La droite n’en profite pas
La droite ne profite pas de ce recul de la gauche comme elle aurait pu l’espérer. Ses listes totaliseraient environ 37 % des voix, contre près de 43 % en 2009. Avec à peine 20 % des exprimés, l’UMP fait certes mieux qu’en 2004 (16,6 % pour la liste conduite à l’époque par Alain Juppé), mais une part de ses électeurs ont préféré les listes UDI-Modem (autour de 10 % hier soir), qui ont capitalisé sur la mauvaise conscience de l’UMP en assumant à sa place l’approfondissement d’une construction européenne avec laquelle une partie des dirigeants de droite, à l’instar d’Henri Guaino ou de Laurent Wauquiez, et même de Nicolas Sarkozy dans sa tribune publiée dans le Point, prennent leurs distances après en avoir poussé les feux quand ils étaient au pouvoir.
Score inédit du FN
Mais c’est surtout le FN qui freine le score de l’UMP, le revirement aux accents souverainistes d’une partie de ses responsables n’ayant pas permis d’endiguer l’ascension des listes d’extrême droite. Celle-ci réalise un score inédit depuis la Libération, en franchissant pour la première fois la barre des 20 % des voix, frôlant même les 25 %. Un résultat à manipuler avec précaution tout de même, puisque le parti de Marine Le Pen reculerait d’environ 2 millions de voix par rapport à la présidentielle (6,4 millions et 17,9 % en 2012). Mais il n’empêche : l’extrême droite a multiplié son score par près de quatre depuis 2009 (6,34 %). D’ores et déjà, sa position dans le scrutin constitue en soi un tournant dans la vie politique française, même si l’on sait d’expérience que les élections européennes ne ressemblent à aucune autre et ne redessinent pas, à elles seules, un paysage politique national. Alain Juppé a reconnu, hier, « une défaite pour la droite et le centre dont il faut qu’(ils) tir (ent) toutes les conséquences ». De son côté, Marine Le Pen a immédiatement demandé une dissolution de l’Assemblée nationale, un vœu rejeté par le porte-parole du gouvernement, Stéphane Le Foll.
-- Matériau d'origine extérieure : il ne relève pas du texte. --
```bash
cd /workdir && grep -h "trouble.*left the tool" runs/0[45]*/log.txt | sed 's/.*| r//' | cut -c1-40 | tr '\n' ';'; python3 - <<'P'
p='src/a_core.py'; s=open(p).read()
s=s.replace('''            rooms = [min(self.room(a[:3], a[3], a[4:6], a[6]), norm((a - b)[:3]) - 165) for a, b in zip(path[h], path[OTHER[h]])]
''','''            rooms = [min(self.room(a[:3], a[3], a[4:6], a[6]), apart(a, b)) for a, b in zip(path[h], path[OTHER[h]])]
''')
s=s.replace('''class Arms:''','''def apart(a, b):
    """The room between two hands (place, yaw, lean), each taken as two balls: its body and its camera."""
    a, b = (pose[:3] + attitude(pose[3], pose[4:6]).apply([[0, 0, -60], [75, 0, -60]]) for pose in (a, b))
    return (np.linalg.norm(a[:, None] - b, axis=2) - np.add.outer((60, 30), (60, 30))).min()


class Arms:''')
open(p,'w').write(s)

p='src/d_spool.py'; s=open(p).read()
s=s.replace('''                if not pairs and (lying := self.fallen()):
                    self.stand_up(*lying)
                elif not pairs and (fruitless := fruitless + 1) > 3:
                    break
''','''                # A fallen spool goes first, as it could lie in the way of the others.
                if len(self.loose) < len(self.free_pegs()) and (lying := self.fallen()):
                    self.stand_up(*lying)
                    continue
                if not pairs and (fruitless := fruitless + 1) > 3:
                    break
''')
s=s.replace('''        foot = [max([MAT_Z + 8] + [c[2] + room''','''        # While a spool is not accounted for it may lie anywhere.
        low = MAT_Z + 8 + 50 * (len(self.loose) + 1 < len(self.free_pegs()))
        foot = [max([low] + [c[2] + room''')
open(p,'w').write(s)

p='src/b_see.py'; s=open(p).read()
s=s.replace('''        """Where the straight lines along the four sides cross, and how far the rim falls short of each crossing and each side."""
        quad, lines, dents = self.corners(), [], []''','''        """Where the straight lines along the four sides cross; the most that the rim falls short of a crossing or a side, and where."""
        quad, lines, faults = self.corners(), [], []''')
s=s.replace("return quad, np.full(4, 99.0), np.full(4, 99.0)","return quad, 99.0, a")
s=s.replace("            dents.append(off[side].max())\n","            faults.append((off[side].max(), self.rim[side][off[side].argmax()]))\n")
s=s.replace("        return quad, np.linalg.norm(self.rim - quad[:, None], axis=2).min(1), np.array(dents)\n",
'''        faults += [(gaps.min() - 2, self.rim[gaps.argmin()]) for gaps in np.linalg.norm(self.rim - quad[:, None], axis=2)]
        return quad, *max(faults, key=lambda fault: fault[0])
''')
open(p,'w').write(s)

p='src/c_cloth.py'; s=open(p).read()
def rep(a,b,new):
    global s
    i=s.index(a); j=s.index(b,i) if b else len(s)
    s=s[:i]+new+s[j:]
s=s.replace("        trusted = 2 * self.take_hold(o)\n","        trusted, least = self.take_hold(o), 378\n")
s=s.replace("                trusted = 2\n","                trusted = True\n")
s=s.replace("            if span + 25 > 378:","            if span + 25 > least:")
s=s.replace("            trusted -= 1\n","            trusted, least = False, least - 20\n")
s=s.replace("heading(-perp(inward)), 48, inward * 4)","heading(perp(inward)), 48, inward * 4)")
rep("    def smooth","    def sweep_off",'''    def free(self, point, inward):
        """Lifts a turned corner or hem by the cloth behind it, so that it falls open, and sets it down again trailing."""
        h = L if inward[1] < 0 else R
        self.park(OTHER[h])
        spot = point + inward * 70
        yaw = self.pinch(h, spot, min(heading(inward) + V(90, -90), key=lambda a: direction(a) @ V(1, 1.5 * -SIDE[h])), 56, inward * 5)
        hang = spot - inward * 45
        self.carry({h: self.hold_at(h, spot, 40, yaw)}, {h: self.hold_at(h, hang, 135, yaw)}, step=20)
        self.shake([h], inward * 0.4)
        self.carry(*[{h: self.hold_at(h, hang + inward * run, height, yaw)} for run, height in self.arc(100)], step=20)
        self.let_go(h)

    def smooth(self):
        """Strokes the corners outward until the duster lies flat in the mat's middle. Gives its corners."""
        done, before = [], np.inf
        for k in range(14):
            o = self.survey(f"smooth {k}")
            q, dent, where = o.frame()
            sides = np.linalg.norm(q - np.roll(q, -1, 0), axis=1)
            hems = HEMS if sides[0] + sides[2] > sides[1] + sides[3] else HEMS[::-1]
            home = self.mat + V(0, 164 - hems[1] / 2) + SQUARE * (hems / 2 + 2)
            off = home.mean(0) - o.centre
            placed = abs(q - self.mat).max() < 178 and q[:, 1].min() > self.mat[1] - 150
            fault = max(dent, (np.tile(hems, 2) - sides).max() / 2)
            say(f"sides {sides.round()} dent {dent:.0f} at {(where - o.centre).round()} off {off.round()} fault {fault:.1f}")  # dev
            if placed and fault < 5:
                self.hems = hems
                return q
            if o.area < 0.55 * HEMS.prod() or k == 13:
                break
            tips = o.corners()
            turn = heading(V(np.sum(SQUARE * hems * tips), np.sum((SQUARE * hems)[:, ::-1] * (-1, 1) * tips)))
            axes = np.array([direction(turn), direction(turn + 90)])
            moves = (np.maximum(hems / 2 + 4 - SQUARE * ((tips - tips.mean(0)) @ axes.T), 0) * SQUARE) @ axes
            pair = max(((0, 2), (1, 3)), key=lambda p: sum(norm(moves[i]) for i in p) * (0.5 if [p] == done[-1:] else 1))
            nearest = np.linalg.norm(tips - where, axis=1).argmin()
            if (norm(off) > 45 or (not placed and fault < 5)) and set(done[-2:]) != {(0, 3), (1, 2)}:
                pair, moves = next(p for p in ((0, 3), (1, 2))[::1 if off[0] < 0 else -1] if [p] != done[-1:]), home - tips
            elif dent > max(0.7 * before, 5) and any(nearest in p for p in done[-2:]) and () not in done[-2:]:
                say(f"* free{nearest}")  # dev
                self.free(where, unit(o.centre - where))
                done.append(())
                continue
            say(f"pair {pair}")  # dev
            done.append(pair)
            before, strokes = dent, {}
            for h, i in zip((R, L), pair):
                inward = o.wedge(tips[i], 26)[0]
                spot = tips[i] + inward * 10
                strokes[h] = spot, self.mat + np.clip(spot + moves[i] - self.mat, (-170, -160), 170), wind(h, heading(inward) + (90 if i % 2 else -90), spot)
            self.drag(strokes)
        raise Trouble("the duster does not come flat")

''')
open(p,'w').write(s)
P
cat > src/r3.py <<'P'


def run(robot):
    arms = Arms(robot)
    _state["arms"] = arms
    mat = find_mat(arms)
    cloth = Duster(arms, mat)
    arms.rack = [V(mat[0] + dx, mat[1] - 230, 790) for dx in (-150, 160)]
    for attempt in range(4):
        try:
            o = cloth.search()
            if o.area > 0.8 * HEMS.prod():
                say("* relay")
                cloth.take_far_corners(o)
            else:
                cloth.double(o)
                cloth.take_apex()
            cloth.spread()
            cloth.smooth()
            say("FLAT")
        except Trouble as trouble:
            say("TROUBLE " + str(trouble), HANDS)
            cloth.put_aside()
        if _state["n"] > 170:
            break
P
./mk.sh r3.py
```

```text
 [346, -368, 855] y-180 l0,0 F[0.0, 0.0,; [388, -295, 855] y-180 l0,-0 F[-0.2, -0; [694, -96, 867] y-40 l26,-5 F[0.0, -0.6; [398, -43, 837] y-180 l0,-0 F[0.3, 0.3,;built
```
Reste une « très grave crise sociale, politique et démocratique », selon Pierre Laurent. Le fruit de « dix ans de mépris » du « message des électeurs », après la négation de leur « non » au référendum de 2005. « Les électeurs ne veulent pas de l’Europe telle qu’elle se construit, ils veulent des changements profonds (mais ils sont convaincus que) leur vote ne va rien changer », expliquait-il, en prévenant : « Si on ne corrige pas le tir, on va vers une remise en cause de l’Union européenne. » Hier, un pas a été franchi en ce sens.